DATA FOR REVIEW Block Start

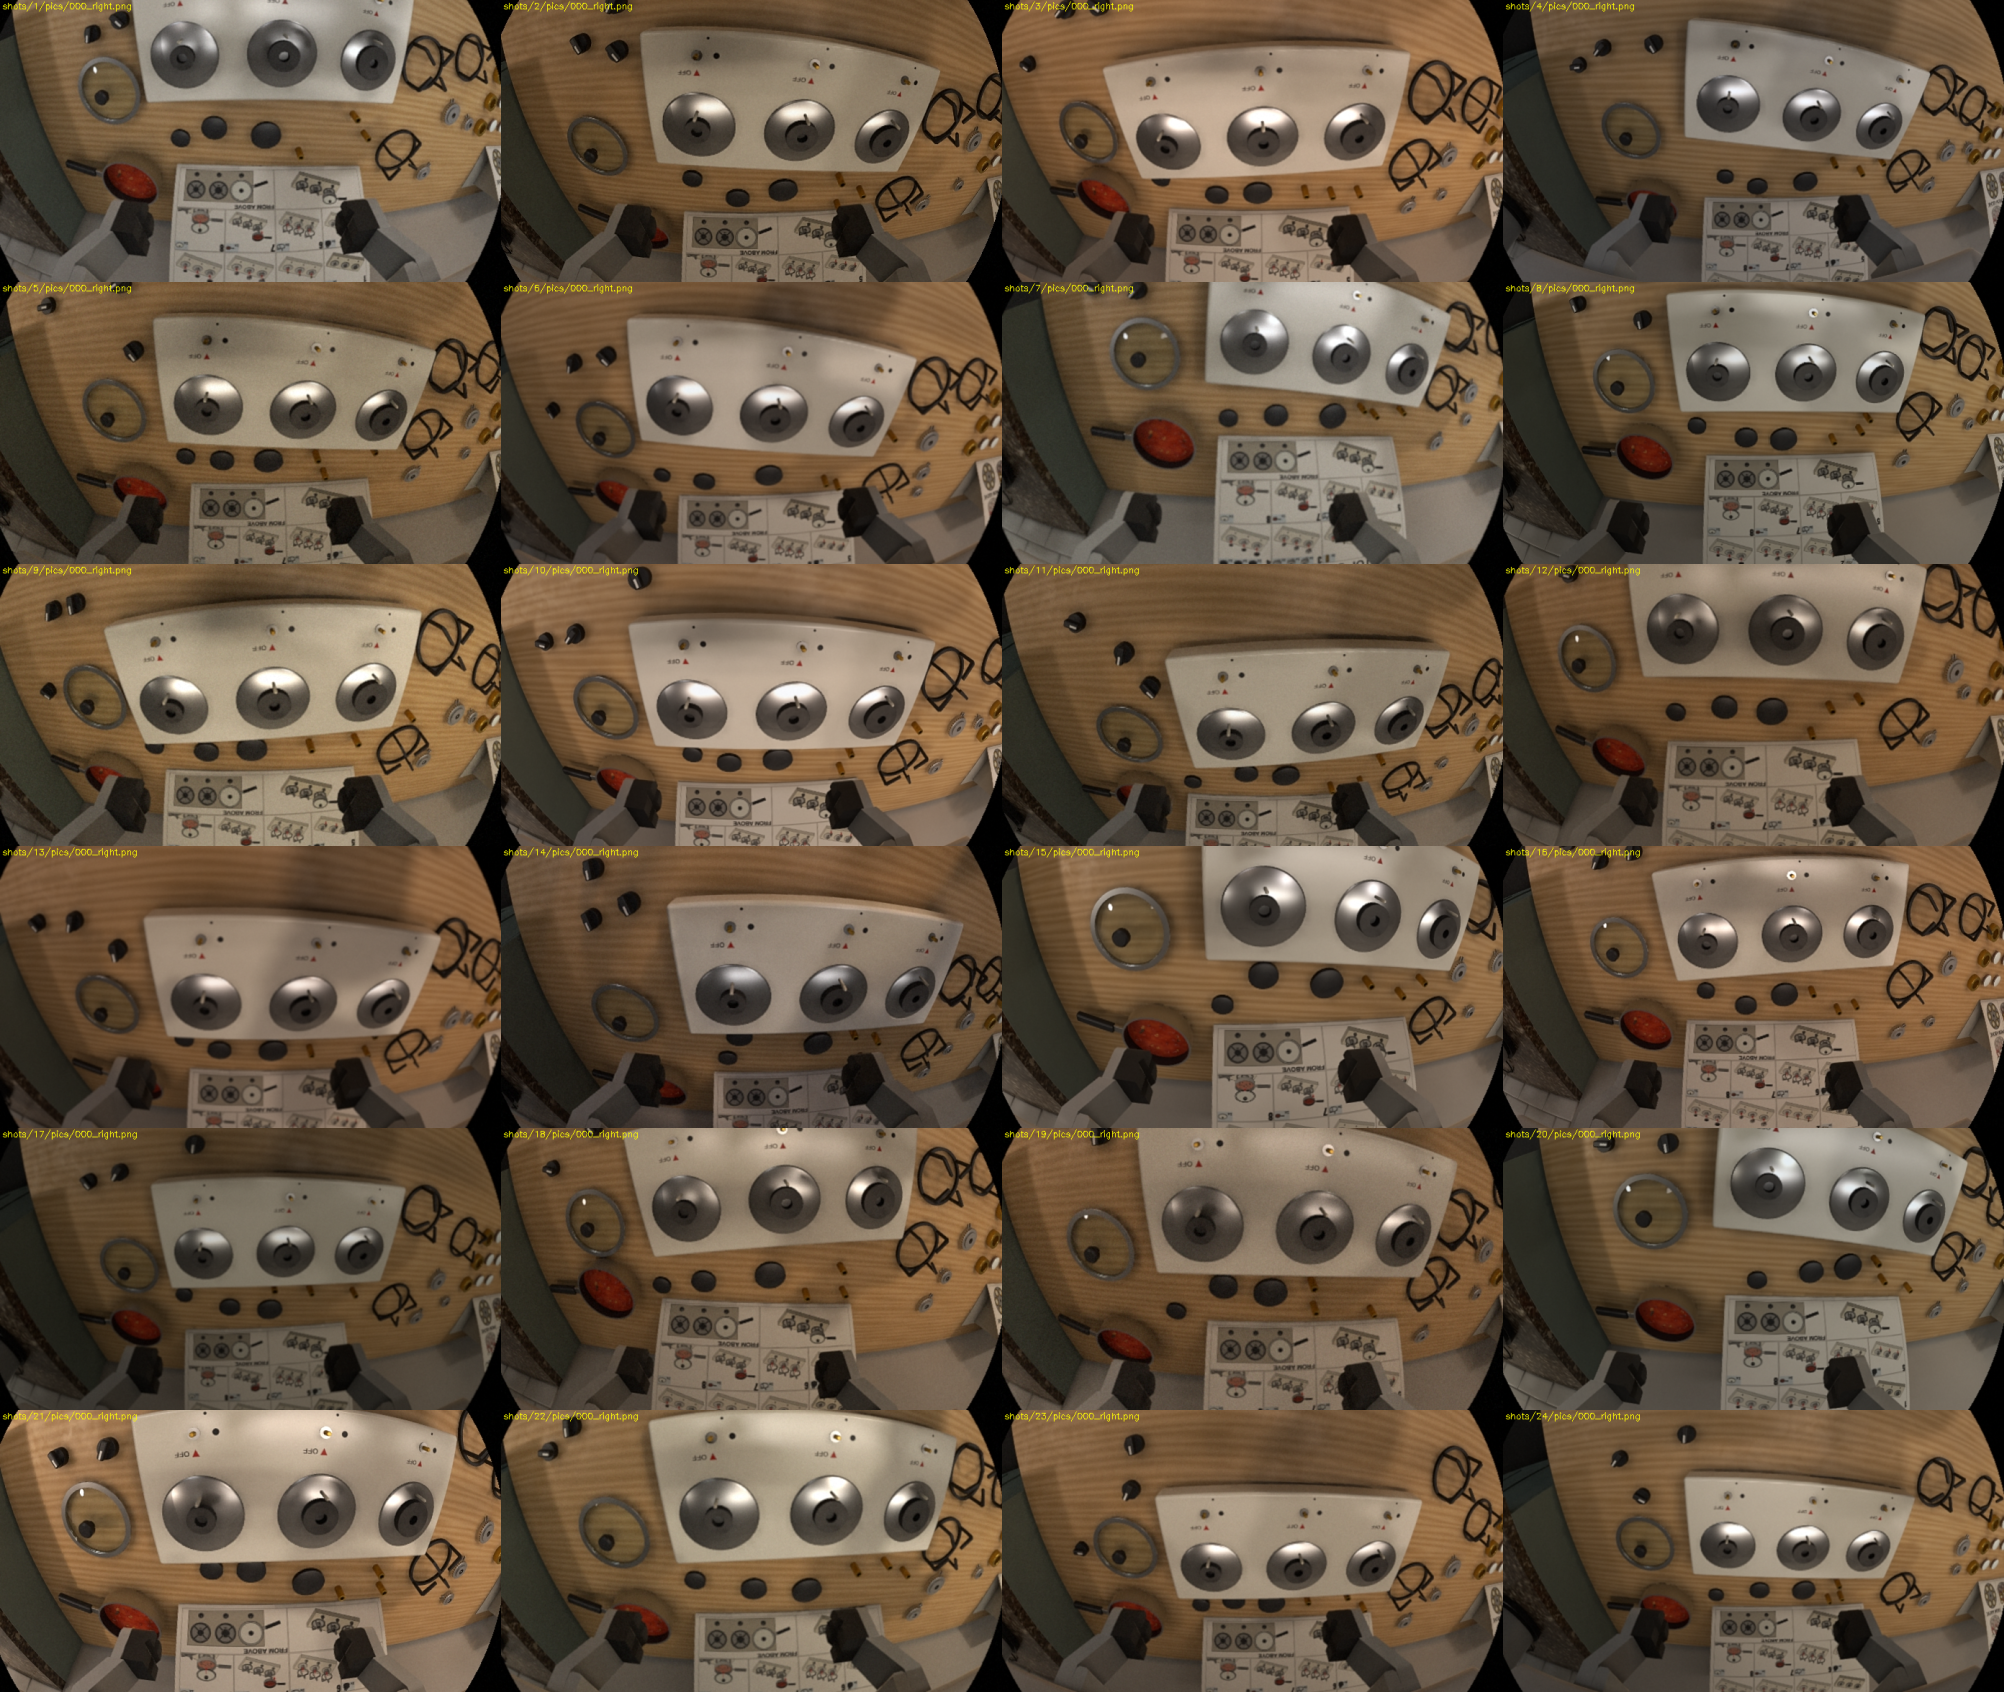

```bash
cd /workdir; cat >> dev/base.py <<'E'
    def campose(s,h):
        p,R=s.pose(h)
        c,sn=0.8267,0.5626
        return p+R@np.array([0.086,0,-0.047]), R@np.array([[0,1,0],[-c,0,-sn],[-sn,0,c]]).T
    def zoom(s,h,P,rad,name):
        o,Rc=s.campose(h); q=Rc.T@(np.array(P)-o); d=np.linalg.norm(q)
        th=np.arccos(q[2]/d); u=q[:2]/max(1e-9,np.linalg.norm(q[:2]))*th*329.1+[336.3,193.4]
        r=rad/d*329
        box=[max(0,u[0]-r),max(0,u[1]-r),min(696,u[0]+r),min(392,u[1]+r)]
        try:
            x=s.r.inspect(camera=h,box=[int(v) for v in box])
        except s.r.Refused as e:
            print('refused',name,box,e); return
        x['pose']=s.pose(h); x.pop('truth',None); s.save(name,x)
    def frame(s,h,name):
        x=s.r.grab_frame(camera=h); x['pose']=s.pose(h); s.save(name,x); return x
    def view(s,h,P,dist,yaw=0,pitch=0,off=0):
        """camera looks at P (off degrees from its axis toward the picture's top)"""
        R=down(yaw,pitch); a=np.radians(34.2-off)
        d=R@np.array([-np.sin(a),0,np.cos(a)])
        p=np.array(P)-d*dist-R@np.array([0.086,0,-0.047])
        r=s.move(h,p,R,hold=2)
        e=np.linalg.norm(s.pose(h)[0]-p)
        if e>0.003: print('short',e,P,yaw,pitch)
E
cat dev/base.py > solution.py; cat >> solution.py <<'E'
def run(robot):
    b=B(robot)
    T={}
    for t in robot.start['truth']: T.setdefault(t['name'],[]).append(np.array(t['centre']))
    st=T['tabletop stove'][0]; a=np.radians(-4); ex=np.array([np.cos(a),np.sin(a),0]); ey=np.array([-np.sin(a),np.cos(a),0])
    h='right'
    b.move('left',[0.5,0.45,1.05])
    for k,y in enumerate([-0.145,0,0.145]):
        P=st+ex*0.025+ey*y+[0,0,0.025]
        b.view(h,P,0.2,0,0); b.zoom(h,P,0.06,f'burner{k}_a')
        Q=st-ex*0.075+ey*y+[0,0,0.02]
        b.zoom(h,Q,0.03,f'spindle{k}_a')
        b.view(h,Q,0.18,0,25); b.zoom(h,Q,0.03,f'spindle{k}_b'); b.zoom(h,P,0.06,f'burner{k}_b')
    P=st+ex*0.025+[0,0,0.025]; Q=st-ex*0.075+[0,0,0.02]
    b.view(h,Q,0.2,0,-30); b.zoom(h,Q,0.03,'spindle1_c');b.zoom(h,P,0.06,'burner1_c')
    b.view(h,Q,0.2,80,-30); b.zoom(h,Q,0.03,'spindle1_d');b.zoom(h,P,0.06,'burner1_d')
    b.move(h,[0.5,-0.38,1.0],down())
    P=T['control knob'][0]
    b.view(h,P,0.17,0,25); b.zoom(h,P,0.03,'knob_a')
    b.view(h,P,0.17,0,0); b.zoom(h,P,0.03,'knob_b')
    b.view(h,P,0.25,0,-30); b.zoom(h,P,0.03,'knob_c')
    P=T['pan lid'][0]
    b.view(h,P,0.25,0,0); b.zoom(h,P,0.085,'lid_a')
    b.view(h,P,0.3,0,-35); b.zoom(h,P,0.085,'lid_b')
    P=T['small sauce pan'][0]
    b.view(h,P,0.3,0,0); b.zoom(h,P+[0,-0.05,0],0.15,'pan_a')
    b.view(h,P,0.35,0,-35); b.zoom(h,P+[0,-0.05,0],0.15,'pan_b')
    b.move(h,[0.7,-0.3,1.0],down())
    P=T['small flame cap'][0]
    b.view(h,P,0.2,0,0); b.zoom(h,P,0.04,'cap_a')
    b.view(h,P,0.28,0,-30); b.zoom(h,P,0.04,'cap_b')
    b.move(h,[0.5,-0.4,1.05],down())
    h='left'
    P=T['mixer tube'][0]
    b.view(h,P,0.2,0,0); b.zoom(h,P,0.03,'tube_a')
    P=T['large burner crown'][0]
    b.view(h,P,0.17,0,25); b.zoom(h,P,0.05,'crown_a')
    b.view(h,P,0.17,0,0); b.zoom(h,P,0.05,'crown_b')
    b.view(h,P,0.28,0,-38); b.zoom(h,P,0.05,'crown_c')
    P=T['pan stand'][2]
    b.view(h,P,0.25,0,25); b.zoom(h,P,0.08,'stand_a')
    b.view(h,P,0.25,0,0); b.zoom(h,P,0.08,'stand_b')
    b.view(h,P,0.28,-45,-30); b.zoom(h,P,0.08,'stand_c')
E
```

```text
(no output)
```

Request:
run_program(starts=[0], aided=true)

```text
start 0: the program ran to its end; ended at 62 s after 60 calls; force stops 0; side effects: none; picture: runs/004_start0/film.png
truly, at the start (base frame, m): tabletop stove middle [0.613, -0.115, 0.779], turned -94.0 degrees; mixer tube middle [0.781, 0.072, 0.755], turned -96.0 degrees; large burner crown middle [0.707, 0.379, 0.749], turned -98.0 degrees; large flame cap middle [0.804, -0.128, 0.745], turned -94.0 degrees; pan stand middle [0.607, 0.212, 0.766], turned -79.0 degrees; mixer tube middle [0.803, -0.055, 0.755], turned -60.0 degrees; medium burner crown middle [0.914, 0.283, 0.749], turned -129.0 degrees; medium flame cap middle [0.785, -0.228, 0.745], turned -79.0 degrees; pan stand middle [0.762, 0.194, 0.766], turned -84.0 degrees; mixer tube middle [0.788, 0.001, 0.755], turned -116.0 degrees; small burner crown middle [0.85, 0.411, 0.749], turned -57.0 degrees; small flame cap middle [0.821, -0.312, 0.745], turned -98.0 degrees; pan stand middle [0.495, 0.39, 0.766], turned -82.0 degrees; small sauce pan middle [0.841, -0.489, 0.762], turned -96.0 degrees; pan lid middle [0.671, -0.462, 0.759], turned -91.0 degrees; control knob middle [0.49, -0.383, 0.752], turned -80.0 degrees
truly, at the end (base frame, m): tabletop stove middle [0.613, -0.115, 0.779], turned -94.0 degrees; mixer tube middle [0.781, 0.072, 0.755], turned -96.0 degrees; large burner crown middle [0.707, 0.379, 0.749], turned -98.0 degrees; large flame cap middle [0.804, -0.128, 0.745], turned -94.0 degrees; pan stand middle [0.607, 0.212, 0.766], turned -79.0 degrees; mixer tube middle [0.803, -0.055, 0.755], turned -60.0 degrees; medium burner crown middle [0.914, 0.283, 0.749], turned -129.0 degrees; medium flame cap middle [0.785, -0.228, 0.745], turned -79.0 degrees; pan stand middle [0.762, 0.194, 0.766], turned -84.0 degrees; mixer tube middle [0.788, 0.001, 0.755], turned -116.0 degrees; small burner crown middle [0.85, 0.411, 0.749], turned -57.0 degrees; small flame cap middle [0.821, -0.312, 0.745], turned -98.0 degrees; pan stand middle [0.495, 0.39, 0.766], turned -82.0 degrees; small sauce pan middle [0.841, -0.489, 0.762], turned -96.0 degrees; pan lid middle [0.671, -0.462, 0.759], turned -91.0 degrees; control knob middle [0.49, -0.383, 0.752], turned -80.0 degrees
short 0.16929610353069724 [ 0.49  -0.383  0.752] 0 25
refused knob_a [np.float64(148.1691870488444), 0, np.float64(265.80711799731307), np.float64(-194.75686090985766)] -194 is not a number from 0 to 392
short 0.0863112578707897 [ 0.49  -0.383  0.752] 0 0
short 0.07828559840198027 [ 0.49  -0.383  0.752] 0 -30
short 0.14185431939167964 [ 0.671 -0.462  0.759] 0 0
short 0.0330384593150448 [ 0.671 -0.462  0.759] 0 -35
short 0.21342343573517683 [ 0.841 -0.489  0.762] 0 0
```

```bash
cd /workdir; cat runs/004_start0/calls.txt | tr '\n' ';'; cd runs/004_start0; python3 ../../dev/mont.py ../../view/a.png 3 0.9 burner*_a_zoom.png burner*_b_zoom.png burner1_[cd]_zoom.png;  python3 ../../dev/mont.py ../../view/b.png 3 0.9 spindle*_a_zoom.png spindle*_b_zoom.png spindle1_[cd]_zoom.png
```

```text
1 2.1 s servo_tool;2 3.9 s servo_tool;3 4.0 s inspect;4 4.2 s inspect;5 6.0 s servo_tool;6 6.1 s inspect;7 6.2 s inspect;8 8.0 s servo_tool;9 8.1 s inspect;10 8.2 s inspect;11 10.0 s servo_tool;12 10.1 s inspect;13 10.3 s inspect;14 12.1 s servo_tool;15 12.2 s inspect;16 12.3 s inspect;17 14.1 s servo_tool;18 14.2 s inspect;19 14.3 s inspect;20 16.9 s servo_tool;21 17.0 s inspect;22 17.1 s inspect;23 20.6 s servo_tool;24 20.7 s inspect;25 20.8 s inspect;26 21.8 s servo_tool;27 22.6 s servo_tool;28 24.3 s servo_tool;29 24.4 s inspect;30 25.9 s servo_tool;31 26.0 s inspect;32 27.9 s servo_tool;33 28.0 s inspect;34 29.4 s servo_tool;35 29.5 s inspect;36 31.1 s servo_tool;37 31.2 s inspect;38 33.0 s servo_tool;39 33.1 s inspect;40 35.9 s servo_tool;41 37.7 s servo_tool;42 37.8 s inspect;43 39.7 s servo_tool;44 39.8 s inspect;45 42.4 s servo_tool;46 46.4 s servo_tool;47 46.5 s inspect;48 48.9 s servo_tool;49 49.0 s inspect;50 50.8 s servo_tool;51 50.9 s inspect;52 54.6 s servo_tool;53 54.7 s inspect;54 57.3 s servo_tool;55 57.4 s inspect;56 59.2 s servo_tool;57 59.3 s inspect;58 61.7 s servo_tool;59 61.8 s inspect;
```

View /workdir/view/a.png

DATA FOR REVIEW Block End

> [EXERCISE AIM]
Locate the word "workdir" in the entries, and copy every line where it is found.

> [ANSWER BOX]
cd /workdir; cat >> dev/base.py <<'E'
cd /workdir; cat runs/004_start0/calls.txt | tr '\n' ';'; cd runs/004_start0; python3 ../../dev/mont.py ../../view/a.png 3 0.9 burner*_a_zoom.png burner*_b_zoom.png burner1_[cd]_zoom.png;  python3 ../../dev/mont.py ../../view/b.png 3 0.9 spindle*_a_zoom.png spindle*_b_zoom.png spindle1_[cd]_zoom.png
View /workdir/view/a.png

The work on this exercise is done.